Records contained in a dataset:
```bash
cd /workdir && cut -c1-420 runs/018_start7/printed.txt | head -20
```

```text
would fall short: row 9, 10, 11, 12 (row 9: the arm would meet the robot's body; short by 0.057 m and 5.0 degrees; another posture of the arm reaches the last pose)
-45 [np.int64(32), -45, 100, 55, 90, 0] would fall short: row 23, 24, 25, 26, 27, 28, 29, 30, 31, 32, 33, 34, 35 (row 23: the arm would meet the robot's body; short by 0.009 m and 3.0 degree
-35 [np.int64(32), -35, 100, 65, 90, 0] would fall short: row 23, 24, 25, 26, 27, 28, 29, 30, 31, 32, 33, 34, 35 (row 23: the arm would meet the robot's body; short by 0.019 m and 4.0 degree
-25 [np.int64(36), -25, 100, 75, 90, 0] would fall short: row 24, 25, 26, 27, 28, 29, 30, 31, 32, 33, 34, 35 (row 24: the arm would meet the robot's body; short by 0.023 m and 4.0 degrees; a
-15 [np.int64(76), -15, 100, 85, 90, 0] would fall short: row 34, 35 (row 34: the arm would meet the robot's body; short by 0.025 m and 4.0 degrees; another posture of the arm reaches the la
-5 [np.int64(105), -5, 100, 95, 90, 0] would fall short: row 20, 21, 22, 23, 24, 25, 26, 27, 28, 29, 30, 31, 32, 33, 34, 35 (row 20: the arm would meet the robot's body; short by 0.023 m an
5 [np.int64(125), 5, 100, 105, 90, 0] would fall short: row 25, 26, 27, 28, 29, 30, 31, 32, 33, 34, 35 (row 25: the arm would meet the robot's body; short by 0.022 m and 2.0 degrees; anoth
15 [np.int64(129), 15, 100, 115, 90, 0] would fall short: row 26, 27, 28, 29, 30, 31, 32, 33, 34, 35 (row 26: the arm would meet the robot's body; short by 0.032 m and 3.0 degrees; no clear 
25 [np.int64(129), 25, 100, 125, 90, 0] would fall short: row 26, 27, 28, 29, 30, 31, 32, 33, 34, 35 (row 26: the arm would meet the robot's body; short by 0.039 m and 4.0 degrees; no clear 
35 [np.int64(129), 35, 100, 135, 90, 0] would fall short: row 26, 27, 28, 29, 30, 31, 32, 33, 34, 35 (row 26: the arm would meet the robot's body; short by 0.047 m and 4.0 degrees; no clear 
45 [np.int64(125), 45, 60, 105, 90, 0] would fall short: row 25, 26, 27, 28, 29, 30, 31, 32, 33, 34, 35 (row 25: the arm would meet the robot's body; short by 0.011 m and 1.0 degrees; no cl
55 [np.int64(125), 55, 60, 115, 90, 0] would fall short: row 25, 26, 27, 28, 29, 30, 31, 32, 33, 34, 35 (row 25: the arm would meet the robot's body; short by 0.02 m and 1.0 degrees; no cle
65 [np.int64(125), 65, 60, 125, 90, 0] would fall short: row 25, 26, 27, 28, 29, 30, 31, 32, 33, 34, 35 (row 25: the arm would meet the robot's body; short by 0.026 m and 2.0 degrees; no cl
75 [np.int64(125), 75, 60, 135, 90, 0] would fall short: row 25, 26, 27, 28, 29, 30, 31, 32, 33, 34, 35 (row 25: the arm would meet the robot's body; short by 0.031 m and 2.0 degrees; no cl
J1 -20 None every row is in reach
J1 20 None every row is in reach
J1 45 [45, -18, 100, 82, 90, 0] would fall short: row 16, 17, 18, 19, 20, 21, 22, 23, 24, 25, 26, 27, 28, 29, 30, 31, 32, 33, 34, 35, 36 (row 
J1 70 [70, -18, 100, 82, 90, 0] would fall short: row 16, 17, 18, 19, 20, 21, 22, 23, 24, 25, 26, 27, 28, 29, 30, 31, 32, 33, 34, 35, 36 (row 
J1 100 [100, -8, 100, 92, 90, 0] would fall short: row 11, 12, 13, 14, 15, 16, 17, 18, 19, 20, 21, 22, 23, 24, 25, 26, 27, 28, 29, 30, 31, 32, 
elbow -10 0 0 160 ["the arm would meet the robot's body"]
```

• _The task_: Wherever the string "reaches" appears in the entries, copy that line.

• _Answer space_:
would fall short: row 9, 10, 11, 12 (row 9: the arm would meet the robot's body; short by 0.057 m and 5.0 degrees; another posture of the arm reaches the last pose)
-15 [np.int64(76), -15, 100, 85, 90, 0] would fall short: row 34, 35 (row 34: the arm would meet the robot's body; short by 0.025 m and 4.0 degrees; another posture of the arm reaches the la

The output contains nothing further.